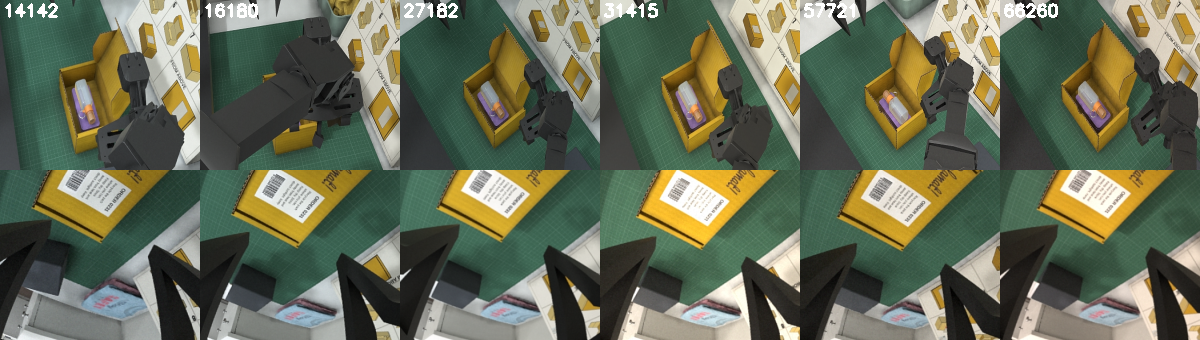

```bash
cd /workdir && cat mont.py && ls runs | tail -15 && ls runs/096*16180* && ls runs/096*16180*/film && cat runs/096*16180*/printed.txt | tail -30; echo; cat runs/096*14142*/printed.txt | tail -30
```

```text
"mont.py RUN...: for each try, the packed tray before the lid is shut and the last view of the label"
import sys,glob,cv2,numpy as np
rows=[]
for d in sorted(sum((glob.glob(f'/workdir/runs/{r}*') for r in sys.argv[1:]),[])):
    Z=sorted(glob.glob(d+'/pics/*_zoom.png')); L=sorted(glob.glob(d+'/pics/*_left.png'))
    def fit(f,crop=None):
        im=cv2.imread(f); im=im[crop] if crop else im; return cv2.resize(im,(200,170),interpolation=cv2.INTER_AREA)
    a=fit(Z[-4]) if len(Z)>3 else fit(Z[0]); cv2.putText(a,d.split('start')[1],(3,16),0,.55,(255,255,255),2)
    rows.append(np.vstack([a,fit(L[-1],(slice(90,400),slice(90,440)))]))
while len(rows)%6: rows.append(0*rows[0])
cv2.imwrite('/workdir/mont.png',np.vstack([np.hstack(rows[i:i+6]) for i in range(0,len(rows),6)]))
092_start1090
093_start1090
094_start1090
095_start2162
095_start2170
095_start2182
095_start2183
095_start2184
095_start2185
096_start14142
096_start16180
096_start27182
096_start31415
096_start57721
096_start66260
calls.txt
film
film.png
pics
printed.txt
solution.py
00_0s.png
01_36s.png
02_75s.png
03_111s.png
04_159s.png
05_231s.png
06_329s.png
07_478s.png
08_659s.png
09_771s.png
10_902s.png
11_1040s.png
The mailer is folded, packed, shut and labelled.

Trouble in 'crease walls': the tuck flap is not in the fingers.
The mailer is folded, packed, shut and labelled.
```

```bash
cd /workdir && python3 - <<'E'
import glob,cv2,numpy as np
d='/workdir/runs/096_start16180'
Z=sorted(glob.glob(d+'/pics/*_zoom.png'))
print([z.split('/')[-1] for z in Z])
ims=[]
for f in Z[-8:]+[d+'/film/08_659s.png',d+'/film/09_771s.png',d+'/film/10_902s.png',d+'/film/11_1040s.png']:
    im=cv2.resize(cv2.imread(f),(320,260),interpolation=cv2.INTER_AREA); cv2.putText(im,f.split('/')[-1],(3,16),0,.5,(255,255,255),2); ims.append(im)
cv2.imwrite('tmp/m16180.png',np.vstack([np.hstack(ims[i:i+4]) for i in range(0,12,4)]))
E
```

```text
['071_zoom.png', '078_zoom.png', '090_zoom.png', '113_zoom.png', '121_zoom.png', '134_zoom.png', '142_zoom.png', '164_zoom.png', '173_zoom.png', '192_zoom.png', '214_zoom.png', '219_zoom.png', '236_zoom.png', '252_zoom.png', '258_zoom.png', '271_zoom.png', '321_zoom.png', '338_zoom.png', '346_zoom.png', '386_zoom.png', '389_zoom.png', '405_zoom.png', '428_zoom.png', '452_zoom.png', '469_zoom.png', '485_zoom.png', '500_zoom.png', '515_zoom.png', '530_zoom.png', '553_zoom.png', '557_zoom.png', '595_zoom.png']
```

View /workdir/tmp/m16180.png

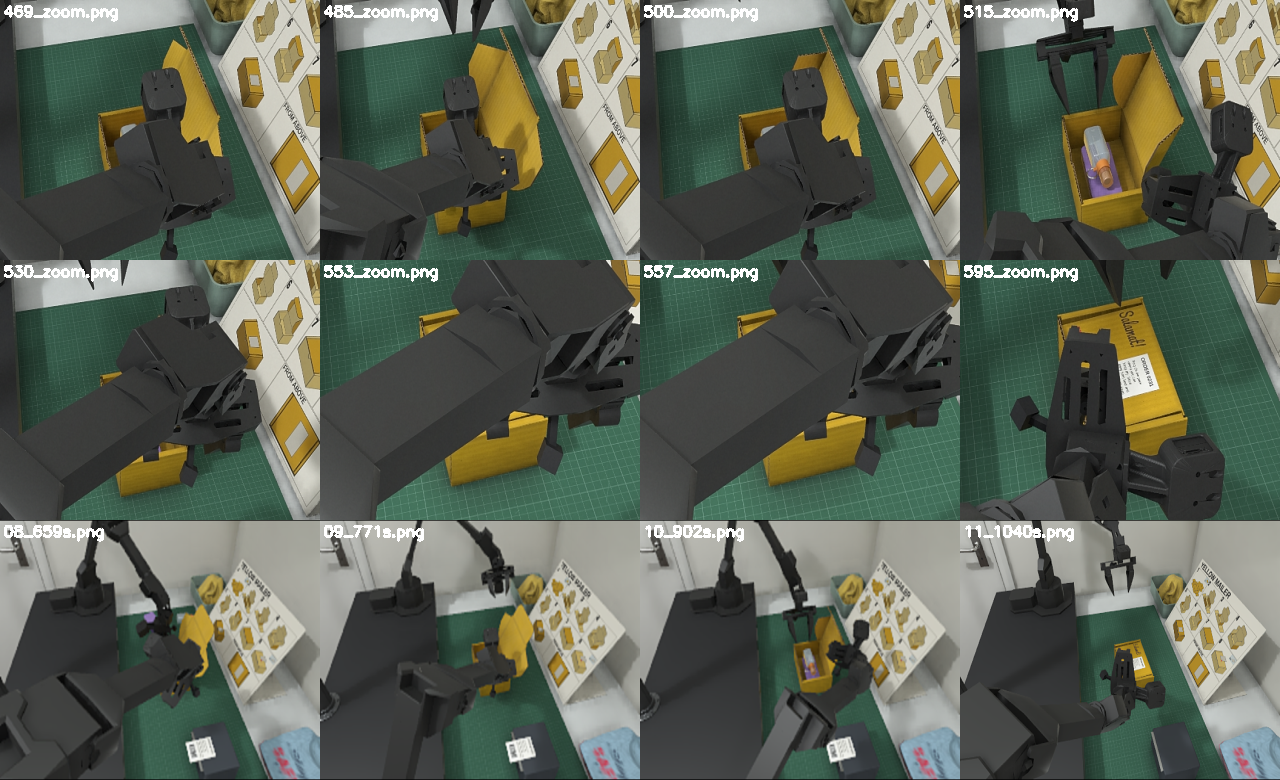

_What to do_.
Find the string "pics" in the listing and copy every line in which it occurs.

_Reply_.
    Z=sorted(glob.glob(d+'/pics/*_zoom.png')); L=sorted(glob.glob(d+'/pics/*_left.png'))
pics
Z=sorted(glob.glob(d+'/pics/*_zoom.png'))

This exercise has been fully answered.